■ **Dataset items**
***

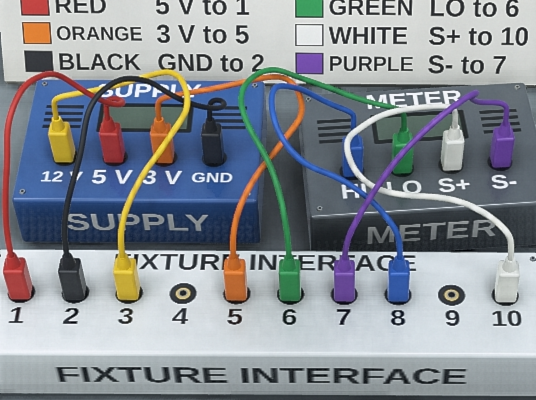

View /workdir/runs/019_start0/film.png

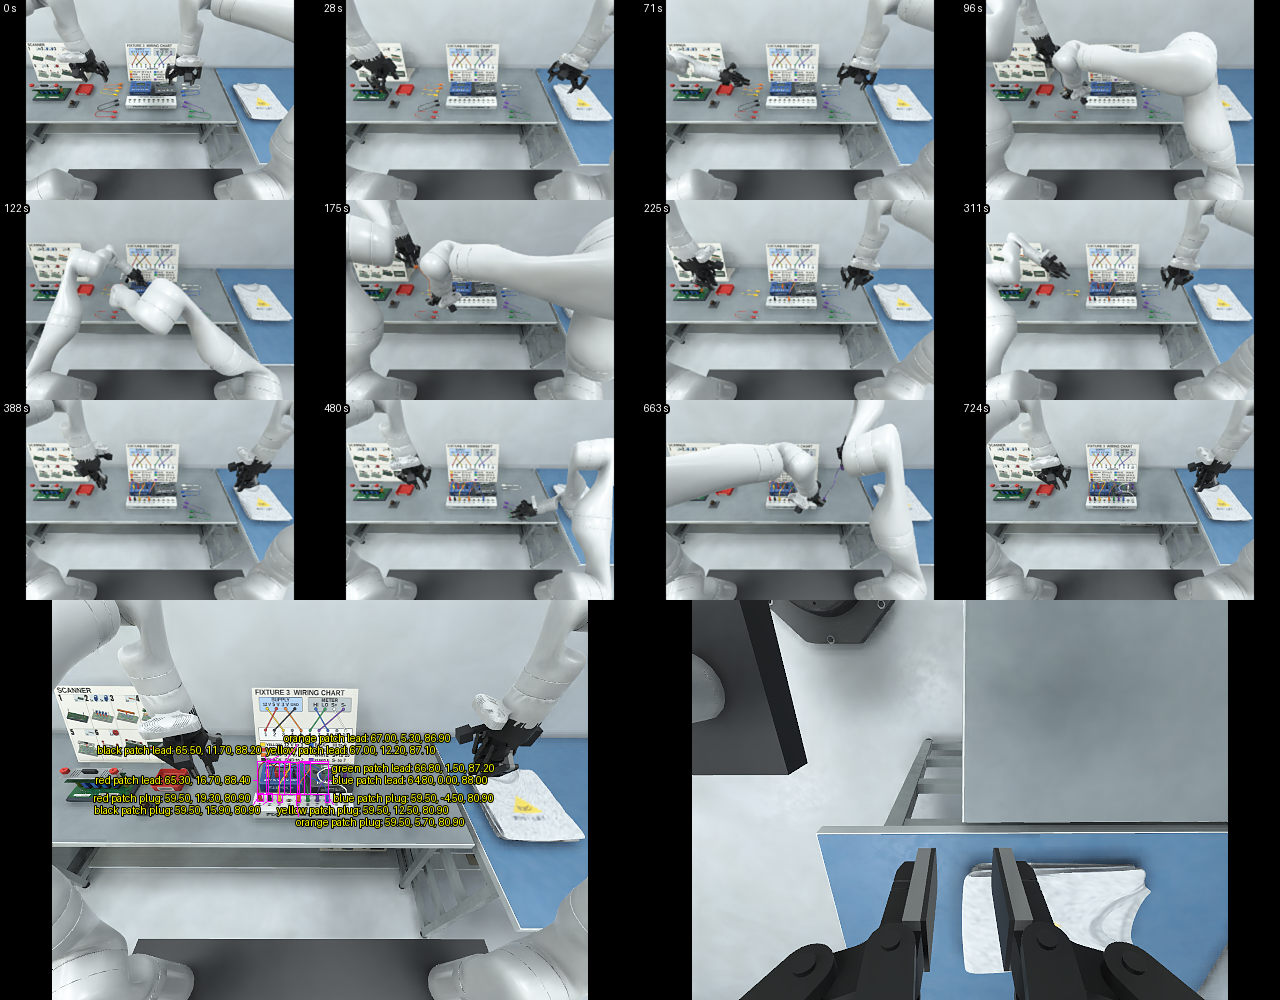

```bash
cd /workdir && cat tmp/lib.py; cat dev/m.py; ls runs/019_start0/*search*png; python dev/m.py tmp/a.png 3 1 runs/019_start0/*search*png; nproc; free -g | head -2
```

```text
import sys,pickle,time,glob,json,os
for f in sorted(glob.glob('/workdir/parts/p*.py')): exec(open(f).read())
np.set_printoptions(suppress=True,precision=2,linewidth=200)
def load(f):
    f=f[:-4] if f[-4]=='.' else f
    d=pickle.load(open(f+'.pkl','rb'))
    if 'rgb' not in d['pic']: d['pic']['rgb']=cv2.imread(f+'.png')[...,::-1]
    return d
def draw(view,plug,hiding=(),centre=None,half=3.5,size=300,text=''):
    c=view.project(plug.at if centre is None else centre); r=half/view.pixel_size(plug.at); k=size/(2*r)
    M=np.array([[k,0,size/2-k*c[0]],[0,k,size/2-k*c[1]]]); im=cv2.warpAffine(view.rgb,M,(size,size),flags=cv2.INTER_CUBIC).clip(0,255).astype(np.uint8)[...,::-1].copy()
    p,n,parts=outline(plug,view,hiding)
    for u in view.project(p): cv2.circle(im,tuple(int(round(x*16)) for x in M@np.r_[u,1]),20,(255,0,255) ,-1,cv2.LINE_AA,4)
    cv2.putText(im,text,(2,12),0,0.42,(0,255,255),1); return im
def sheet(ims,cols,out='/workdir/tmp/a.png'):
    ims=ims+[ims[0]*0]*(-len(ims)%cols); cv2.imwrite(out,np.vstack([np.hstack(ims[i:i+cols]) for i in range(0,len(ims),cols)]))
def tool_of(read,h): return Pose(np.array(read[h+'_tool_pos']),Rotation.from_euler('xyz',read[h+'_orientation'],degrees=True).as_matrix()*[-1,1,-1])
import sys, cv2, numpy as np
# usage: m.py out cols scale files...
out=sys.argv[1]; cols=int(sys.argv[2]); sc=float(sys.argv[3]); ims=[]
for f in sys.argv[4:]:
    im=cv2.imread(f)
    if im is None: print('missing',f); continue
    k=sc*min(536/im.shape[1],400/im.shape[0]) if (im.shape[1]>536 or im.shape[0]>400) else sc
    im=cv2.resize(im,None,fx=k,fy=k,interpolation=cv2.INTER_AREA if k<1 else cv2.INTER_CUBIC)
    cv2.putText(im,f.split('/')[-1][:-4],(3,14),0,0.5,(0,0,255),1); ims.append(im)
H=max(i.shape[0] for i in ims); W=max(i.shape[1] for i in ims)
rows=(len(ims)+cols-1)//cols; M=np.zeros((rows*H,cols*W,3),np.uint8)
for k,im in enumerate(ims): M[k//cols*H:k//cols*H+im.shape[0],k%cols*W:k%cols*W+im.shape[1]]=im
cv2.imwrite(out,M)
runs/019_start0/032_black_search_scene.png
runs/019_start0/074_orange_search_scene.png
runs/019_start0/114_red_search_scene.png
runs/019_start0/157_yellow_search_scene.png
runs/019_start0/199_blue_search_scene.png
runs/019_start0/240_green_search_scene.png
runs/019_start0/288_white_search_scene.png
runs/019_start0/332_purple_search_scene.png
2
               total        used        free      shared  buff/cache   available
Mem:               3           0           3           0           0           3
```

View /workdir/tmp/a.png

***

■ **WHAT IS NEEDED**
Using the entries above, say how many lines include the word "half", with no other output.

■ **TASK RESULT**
2